Previous authors have used a range of imaging modalities, including radiography and computer tomography which does not show the cartilage, and measurements of cadavers in which shrinkage may have occurred [16]. The most accurate knee alignment data, including that for the cartilage, is best obtained using magnetic resonance imaging (MRI), which allows many simultaneous views to be correlated without interference from other anatomical parts [16]. A few studies evaluated the sagittal and coronal curvatures of the femoral condyles by projecting images on to the parasagittal planes, or the parasagittal sections of the knee joint [16, 19, 22, 25]. Moreover, most studies focused on sagittal curvature of femoral condyles. It is a fact that sagittal curvature of femoral condyles plays an important role in knee joint kinematics, and coronal curvature of femoral condyles in knee joint stability. As mentioned previously, there are many studies investigating the difference between gender or ethnic groups for femoral condyle anatomy. However, no data have been reported on the coronal curvature of the femoral condyles among Asia–Pacific population. In addition, the femoral condyles are a complex 3D structure, and measurements based on the above-mentioned methods are dependent on the measuring coordinate system and direction of the slicing plane; this dependence can lead to significant variability in the results [22]. Therefore, it seems impossible to develop a reliable method to measure the coronal radius of the femoral condyles by utilizing single circular arcs; this is because slicing a cylinder at different oblique angles yields different elliptic arcs [20, 22, 26].

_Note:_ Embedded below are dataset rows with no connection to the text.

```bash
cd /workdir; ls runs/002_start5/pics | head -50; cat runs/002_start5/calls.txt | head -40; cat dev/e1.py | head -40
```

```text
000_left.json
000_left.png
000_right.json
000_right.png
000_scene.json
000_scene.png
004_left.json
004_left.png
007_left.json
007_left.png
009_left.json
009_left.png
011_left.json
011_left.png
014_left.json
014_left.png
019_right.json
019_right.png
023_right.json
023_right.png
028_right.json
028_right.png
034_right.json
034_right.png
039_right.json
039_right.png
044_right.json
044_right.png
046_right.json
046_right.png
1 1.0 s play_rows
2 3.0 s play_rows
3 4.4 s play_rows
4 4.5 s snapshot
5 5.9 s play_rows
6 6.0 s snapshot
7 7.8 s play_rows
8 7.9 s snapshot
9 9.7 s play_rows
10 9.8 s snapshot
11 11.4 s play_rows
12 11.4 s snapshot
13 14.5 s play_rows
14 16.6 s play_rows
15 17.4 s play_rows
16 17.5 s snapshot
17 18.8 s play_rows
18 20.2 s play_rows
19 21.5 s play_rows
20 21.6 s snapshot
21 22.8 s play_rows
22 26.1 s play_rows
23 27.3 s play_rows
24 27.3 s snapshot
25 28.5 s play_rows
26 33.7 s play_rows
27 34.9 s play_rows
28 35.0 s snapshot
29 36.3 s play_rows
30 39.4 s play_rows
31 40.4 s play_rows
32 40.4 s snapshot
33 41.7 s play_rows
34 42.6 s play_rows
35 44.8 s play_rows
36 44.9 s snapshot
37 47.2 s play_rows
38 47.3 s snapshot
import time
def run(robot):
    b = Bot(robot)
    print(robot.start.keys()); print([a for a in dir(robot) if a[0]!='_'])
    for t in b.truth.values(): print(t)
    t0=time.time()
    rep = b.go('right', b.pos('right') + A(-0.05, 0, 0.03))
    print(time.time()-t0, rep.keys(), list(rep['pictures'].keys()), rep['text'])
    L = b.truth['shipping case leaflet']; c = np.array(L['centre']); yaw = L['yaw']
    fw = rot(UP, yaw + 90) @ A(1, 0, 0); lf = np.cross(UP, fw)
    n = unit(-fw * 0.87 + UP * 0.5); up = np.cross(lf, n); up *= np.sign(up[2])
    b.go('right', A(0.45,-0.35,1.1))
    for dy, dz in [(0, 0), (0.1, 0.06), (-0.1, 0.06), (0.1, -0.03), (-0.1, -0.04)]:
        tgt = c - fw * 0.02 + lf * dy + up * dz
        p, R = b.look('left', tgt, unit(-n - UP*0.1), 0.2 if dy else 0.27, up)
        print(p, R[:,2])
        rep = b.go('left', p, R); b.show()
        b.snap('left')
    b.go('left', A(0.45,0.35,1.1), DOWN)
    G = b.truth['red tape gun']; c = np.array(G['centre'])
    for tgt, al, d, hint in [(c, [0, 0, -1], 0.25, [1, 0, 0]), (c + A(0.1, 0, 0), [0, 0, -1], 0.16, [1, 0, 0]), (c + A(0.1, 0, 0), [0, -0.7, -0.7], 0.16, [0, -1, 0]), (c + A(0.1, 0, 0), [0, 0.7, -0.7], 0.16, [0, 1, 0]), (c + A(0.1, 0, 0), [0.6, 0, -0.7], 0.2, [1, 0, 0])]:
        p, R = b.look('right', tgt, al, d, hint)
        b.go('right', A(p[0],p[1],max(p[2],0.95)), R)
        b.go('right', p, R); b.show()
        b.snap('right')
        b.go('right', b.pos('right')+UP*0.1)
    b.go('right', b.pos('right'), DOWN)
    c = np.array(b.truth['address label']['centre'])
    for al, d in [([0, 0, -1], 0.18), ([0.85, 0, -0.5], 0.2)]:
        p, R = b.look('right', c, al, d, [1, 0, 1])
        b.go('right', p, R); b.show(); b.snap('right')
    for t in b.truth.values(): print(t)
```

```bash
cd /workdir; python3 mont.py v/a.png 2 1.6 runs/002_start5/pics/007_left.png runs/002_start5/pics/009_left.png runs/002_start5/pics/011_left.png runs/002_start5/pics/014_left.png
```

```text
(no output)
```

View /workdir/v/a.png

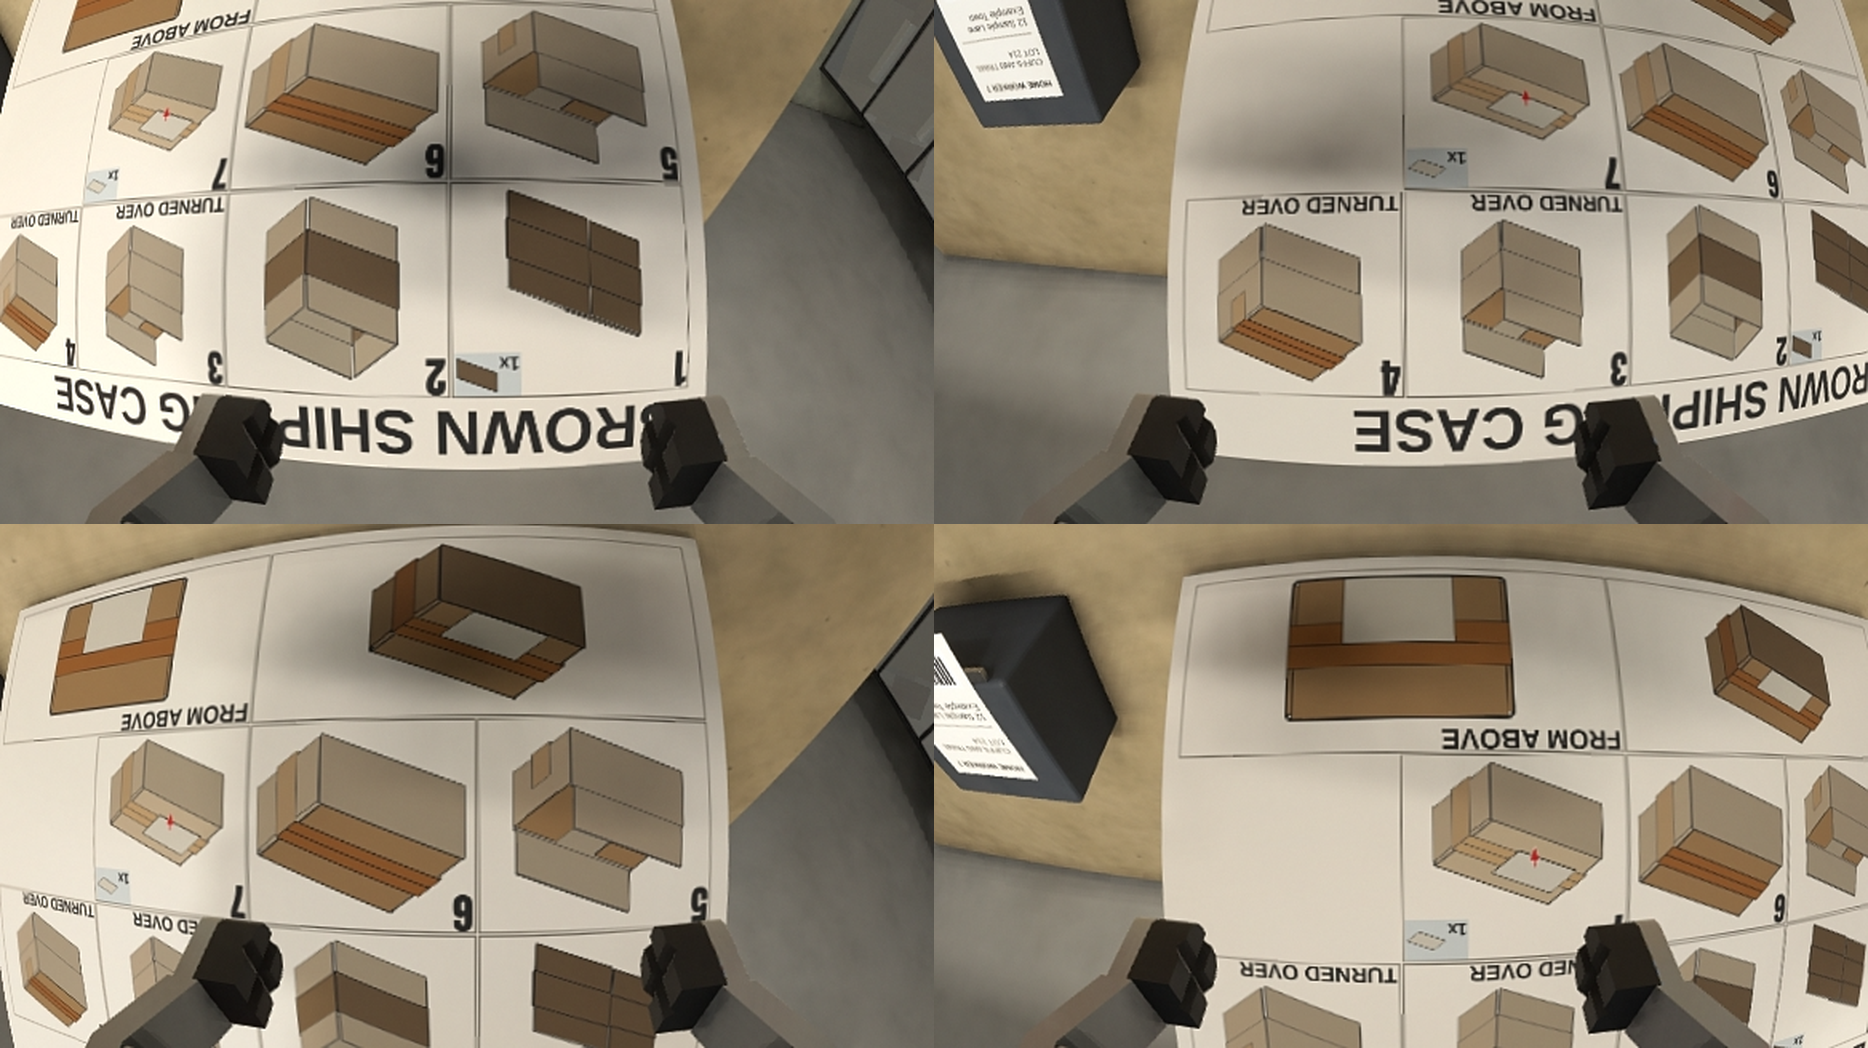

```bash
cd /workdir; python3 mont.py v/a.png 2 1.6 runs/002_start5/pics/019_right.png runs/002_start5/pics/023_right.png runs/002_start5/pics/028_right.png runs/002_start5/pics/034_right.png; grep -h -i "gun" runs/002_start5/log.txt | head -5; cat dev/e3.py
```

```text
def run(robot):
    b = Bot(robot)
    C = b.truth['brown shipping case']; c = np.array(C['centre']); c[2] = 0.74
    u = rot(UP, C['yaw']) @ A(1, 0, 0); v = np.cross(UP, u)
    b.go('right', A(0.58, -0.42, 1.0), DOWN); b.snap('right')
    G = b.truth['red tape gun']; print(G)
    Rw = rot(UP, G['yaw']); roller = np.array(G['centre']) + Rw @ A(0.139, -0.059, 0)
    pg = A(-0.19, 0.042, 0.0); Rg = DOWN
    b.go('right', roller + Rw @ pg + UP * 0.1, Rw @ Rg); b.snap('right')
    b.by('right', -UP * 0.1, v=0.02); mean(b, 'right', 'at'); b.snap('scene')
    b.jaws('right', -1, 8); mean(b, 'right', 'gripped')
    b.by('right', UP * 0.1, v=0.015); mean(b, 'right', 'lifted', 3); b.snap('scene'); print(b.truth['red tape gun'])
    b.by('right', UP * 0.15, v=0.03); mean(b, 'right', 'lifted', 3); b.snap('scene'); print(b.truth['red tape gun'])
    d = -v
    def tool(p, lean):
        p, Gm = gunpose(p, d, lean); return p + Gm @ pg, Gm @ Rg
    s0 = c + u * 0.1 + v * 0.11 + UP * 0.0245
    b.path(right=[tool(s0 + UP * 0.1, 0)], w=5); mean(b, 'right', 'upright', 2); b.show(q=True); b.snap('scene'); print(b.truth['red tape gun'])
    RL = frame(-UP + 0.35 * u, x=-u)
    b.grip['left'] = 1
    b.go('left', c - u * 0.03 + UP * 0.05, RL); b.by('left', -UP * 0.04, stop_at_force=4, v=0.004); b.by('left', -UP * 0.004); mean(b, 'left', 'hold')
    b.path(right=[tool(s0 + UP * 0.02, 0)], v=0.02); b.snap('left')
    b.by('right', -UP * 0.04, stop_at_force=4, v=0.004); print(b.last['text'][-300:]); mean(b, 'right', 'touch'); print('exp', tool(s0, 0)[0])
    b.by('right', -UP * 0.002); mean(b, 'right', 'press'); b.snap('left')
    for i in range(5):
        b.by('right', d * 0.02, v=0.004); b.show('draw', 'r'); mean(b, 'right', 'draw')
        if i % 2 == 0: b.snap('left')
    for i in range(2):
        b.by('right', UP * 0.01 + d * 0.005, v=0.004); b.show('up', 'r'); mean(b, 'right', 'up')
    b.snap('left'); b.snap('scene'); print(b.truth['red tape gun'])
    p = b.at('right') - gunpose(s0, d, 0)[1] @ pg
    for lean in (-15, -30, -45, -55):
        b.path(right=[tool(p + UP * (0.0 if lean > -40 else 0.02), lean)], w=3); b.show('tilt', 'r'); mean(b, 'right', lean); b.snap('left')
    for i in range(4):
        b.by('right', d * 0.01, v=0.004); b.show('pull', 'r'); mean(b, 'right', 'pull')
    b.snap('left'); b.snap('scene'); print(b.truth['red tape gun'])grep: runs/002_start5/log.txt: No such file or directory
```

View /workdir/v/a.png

Therefore, the purpose of this study was to investigate the morphometric data from 3D magnetic resonance images of Korean knee osteoarthritis. To evaluate the morphological differences in the coronal curvature of the femoral condyles by gender using close-fit sphere. We hypothesized that the coronal curvature of the femoral condyles differs between females and males.

Materials and methods

MRI scans were performed for 2053 consecutive patients undergoing TKA in our institution between January 2015 and September 2018. Patients with a history of primary osteoarthritis and TKA were included only. Patients with any history of previous surgery or trauma to the affected knee were excluded. Finally, 1689 female and 301 male patients were included in this study. The internal review board of our hospital (i.e., Yonsei Sarang Hospital Institutional Review Board No.: 18-DR-03, Protocol No.: 3D-MRI ver.1.0) approved the study. Patient age, gender, mechanical axis and body mass index (BMI) were recorded (Table 1). There were no significant differences within the following demographics: age, mechanical axis, and BMI.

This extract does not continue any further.